Quando o carro parou, ela hesitou antes de sair.

— Obrigada… por tudo. — disse, finalmente.

— Não precisa agradecer. — Inclinei o corpo levemente. — Mas eu quero entender uma coisa. O que fazia ali sozinha, àquela hora?

Ela suspirou.

— Passei o dia procurando um emprego. 

Fiquei em silêncio. Ela se virou para mim e completou:

— Sou formada em administração. Trabalhava como garçonete em um restaurante, mas perdi o emprego há três meses por causa de uma confusão que meu irmão arrumou. Agora estou tentando recomeçar.

— O que ele fez?

— Ele é viciado e agora está devendo muito aos caras errados. Quando esses caras descobriram onde eu trabalhava, foram lá e assaltaram o lugar.

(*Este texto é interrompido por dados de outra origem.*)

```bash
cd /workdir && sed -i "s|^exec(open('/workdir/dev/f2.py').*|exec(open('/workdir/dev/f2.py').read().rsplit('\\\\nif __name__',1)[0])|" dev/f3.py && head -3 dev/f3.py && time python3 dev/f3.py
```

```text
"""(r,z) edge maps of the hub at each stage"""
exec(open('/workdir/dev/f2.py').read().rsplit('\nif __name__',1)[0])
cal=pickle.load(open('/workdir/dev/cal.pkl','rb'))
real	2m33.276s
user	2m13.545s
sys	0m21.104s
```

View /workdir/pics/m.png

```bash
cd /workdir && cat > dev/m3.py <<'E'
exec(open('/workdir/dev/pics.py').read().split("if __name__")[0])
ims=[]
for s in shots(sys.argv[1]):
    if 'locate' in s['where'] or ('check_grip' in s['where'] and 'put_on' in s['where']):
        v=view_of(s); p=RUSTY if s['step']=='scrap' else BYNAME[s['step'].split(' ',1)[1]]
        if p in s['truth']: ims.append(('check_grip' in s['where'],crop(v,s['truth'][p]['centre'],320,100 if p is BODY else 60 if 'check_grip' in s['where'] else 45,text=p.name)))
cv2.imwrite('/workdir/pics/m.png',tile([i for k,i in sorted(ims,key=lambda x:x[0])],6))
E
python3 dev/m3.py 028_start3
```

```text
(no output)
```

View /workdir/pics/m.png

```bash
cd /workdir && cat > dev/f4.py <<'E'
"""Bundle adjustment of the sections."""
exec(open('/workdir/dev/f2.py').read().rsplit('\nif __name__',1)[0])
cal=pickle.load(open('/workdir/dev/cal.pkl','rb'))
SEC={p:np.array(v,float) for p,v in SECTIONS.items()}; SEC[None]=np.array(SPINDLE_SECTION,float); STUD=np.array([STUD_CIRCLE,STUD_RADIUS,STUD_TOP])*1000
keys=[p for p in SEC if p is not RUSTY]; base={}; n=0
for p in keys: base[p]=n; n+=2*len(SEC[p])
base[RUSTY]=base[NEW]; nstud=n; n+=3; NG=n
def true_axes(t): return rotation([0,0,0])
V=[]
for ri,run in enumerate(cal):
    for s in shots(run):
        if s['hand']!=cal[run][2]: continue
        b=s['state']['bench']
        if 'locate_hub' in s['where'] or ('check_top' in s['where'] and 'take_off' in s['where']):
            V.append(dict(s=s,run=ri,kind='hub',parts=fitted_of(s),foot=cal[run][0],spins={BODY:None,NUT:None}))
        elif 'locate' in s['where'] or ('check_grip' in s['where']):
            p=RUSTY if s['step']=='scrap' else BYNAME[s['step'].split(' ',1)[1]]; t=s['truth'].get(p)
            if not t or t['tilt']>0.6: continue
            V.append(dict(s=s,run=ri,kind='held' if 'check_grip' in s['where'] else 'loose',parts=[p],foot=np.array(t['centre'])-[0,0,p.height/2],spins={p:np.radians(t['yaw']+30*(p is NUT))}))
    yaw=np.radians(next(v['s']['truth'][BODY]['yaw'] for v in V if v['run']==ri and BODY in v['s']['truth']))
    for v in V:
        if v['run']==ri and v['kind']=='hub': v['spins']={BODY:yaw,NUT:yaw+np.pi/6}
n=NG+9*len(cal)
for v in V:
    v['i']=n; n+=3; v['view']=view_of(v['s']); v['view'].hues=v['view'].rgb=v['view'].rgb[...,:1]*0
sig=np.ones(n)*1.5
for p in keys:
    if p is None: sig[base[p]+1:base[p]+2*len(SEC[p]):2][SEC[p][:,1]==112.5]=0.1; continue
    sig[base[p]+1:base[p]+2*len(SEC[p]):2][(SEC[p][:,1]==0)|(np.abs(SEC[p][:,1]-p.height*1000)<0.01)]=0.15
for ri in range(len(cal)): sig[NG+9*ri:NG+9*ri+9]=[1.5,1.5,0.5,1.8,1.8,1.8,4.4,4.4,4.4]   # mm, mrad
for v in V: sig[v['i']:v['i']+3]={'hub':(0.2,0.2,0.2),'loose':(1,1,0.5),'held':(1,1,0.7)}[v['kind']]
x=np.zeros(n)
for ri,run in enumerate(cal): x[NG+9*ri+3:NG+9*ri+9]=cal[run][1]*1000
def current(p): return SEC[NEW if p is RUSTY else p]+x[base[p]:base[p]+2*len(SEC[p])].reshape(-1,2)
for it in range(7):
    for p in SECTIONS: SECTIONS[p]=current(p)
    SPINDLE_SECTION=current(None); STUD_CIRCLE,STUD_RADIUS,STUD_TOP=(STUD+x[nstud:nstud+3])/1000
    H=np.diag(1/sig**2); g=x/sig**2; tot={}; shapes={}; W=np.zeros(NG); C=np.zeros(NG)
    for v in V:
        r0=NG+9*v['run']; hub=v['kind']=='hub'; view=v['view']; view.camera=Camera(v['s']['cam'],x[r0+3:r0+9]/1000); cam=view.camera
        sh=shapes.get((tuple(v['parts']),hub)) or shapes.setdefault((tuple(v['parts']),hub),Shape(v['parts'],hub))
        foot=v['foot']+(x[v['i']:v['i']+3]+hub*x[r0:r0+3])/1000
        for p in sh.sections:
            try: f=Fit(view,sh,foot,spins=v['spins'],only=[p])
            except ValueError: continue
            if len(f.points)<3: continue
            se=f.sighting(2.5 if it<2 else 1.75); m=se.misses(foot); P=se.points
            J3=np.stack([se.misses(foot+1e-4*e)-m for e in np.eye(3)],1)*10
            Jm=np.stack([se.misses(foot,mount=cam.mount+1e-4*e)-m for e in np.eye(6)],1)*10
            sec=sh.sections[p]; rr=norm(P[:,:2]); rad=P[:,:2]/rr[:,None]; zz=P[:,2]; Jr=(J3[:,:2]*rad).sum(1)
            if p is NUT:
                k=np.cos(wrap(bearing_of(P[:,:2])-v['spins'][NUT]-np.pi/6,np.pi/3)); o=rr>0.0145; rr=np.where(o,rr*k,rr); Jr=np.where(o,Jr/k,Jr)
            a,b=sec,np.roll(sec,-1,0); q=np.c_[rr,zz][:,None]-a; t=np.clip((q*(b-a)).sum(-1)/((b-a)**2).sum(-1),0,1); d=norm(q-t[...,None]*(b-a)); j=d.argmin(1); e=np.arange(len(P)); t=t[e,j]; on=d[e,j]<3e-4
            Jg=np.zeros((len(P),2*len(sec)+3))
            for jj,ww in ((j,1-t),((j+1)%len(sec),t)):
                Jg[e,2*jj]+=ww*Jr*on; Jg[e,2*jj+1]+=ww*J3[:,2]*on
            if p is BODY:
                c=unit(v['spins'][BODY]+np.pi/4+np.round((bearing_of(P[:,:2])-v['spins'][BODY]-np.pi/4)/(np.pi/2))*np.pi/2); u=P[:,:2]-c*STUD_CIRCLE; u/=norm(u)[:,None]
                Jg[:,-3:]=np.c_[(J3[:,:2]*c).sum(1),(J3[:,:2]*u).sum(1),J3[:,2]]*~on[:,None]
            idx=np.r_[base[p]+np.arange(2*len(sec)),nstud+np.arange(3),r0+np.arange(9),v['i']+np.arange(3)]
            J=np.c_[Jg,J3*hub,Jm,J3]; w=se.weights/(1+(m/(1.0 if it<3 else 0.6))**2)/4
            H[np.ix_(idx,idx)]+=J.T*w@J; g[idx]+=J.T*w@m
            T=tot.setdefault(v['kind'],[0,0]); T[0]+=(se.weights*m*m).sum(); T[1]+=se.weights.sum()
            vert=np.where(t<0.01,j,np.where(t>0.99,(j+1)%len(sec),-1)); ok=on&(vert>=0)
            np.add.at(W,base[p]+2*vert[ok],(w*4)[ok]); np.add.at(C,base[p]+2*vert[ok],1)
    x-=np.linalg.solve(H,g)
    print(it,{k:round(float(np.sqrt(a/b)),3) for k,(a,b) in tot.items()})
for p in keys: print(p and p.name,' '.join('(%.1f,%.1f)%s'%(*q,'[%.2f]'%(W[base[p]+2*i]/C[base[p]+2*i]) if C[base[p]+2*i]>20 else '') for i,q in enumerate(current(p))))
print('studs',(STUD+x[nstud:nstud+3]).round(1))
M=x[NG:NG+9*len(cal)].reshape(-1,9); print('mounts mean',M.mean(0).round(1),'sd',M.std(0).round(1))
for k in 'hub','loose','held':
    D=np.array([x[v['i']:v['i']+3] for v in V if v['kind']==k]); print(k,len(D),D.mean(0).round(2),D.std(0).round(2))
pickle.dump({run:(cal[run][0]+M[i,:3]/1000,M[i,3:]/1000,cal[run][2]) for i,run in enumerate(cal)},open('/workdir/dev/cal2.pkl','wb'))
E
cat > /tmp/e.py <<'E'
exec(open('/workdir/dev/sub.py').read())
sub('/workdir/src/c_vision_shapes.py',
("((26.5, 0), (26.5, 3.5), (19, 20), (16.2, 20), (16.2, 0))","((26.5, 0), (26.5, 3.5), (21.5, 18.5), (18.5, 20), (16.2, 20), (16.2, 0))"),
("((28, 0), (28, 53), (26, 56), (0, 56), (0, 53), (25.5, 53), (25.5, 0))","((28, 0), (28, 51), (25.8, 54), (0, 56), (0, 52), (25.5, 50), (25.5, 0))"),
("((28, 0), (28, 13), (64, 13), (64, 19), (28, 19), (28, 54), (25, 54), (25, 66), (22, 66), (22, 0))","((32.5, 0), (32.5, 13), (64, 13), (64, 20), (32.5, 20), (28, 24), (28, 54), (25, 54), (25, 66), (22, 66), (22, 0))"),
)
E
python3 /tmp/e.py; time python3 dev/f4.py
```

— Mas a culpa não foi sua.

— Agora meu irmão está sumido e os caras estão me cobrando pelas dívidas dele.

Antes que eu pensasse, a pergunta escapou:

— Você já ouviu falar nos processos de gestação assistida?

Ela franziu a testa.

— Um pouco. Por quê?

Olhei para ela com atenção. A pele clara, os olhos determinados, o tom prático da voz. Havia força ali. E algo mais. Algo que eu não conseguia nomear.

— Porque talvez eu tenha uma proposta para você — disse, finalmente.

Ela piscou, desconfiada.

— Que tipo de proposta?

— Um acordo — respondi. — Um contrato. Nada ilegal. Mas incomum.

Ela riu, cética.

— Isso soa péssimo.

— Talvez. — Inclinei a cabeça. — Mas paga muito bem e poderia melhorar sua vida.

Por um momento, pensei que ela me mandaria embora, mas em vez disso, ela cruzou os braços, curiosa.

— Está falando sério?

Assenti.

— Totalmente.

Ela ficou em silêncio por alguns segundos, estudando meu rosto como se tentasse decifrar minhas intenções. Então respondeu:

— Tudo bem. Me conte mais… senhor Ferraz.

O modo como ela disse meu nome me arrepiou, não de forma agradável, mas como quem tem a ousadia de não se intimidar. E ali, sentado dentro do carro, com o som da chuva e o cheiro de noite molhada no ar, eu soube que nada, absolutamente nada, sairia como planejado.